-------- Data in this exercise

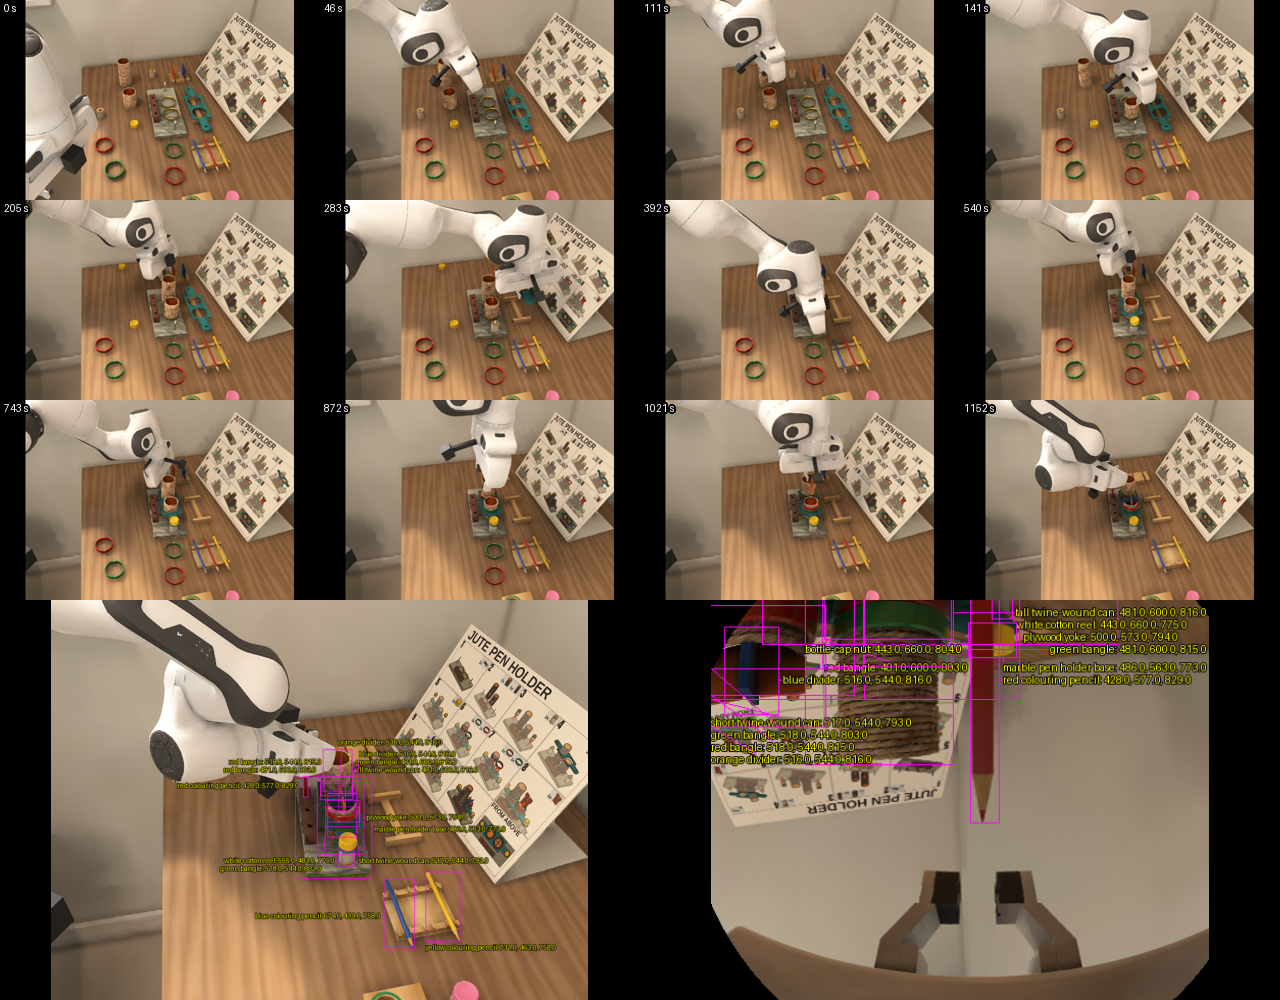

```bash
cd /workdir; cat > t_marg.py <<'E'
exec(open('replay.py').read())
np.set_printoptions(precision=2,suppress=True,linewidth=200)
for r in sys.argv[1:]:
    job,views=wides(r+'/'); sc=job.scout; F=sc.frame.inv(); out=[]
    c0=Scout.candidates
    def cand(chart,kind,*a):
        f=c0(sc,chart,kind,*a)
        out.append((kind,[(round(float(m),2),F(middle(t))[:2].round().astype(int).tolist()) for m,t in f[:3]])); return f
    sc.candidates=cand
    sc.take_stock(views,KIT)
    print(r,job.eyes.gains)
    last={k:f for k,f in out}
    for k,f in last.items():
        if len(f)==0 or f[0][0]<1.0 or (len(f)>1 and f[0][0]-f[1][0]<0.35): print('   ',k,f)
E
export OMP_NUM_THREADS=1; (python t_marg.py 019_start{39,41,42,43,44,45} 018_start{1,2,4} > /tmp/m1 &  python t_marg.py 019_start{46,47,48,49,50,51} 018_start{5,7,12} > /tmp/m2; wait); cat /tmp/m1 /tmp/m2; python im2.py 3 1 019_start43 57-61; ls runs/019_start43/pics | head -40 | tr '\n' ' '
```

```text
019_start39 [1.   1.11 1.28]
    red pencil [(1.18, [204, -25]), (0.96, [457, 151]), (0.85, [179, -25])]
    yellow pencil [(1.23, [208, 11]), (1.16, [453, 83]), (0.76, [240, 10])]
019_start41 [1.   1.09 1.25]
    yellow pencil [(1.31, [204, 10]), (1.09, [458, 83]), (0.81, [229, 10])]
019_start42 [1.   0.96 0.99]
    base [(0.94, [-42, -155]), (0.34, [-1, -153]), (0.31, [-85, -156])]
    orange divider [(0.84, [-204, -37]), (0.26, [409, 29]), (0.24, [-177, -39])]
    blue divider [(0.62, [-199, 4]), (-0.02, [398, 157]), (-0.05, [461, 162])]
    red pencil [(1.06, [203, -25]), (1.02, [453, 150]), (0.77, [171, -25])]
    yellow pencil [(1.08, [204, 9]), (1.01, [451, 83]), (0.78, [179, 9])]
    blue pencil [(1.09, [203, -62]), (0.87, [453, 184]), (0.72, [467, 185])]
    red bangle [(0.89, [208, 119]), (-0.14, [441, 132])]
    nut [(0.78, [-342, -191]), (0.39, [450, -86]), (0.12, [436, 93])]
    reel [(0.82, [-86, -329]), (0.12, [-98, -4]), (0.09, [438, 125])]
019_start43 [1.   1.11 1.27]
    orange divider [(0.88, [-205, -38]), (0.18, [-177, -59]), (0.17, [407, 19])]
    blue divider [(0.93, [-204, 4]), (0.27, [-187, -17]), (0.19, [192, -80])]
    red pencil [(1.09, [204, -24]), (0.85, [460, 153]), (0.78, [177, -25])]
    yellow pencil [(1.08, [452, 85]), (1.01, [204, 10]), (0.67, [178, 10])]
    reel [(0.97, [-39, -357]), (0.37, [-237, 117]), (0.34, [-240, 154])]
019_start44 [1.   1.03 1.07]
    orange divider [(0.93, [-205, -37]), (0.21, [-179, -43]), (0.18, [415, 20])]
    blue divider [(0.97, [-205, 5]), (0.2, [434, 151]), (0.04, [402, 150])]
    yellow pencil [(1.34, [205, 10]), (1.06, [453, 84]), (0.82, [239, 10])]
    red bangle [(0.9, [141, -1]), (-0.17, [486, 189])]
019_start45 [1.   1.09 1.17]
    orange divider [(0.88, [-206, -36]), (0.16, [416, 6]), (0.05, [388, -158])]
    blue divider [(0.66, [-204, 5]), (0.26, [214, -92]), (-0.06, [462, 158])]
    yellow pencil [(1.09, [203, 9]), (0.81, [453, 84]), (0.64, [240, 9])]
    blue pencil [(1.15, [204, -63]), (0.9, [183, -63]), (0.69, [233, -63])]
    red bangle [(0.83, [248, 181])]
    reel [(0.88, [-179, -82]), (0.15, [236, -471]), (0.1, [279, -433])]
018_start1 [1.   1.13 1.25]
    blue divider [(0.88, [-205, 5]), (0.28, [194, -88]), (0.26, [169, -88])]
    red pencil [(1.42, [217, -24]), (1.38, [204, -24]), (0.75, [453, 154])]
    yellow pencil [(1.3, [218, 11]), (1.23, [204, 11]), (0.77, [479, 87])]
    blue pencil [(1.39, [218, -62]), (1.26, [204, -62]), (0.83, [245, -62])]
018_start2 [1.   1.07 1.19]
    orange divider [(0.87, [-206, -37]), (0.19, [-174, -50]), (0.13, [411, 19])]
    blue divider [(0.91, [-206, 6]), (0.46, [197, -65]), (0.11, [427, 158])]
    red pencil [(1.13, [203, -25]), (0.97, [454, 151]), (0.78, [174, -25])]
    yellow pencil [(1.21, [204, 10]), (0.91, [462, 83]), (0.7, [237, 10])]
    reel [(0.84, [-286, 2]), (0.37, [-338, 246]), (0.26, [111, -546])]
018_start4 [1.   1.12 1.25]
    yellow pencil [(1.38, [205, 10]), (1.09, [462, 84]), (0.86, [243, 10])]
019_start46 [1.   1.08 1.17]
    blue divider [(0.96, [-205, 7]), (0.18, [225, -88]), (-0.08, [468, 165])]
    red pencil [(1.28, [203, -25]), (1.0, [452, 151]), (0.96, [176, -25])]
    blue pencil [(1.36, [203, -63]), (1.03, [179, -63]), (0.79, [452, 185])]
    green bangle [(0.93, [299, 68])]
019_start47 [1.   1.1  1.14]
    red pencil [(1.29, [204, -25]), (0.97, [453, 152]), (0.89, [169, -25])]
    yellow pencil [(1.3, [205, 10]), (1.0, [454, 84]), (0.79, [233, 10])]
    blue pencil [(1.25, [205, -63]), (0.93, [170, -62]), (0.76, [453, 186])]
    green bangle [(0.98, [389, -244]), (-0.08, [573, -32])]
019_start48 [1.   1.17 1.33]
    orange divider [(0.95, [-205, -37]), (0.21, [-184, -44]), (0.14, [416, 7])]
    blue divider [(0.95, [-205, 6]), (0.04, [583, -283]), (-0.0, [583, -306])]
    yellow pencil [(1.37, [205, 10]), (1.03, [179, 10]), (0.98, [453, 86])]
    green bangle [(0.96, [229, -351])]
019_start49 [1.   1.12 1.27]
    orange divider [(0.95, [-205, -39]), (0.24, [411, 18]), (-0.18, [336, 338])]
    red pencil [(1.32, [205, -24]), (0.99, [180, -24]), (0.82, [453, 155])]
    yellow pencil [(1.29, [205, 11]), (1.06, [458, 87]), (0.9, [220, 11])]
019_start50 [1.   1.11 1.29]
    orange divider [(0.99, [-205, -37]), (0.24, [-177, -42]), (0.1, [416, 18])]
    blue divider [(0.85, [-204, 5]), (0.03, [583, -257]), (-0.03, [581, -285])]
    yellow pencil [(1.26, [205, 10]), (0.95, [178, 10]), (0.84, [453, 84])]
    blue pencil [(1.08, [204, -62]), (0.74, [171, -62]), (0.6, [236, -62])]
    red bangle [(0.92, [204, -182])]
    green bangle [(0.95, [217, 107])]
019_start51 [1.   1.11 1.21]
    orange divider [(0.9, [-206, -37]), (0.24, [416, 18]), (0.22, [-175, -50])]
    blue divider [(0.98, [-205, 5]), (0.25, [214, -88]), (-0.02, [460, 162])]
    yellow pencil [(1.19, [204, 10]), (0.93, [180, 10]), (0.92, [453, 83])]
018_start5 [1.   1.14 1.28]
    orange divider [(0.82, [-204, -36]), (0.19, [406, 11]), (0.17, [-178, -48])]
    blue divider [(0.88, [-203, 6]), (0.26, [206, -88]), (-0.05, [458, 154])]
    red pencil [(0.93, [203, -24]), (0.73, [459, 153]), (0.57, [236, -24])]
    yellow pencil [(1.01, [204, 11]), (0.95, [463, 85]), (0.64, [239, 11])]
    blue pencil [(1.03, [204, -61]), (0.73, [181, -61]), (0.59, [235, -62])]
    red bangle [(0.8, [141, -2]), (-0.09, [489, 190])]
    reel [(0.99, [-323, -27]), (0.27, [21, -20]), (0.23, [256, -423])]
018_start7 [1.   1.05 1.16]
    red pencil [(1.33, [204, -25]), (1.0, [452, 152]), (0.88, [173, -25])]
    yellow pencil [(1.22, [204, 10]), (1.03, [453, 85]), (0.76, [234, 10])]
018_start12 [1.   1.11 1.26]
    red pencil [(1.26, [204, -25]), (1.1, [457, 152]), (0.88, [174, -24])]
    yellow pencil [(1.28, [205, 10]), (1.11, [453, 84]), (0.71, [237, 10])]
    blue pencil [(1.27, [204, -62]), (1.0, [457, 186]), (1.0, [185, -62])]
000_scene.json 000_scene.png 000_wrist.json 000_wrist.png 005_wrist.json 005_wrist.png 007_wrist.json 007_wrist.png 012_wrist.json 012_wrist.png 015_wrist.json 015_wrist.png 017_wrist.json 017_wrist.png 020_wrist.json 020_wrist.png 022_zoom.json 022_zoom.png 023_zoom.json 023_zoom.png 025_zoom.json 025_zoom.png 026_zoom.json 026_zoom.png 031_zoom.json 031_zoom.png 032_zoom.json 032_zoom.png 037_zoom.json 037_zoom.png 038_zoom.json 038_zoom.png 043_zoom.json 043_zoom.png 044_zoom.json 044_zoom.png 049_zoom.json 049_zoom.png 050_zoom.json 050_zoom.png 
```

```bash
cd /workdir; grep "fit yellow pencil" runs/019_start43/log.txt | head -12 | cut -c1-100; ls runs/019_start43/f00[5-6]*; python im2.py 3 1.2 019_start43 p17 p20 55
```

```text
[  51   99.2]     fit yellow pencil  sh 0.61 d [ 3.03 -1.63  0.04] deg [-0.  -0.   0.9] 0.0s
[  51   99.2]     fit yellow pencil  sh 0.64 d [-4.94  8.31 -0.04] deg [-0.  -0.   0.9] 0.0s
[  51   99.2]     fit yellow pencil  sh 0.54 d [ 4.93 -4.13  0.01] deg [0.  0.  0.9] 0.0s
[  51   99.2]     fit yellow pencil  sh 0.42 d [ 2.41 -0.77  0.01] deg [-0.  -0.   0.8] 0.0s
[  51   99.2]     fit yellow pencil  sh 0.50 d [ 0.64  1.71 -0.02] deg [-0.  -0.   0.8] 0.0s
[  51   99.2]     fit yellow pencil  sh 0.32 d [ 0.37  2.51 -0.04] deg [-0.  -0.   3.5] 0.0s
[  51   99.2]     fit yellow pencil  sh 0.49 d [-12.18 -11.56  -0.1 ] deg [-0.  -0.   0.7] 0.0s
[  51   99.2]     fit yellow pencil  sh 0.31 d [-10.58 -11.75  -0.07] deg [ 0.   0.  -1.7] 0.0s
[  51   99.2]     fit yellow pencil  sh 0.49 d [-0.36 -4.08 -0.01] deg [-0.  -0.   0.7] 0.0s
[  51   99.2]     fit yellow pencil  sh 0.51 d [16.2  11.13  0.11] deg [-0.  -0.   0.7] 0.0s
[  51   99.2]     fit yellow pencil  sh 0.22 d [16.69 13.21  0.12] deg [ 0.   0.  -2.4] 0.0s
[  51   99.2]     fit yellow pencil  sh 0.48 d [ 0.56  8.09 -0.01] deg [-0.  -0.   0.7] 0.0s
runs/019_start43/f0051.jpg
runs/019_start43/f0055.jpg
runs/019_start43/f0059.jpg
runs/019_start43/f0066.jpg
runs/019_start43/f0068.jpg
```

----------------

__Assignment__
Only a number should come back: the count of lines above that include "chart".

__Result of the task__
2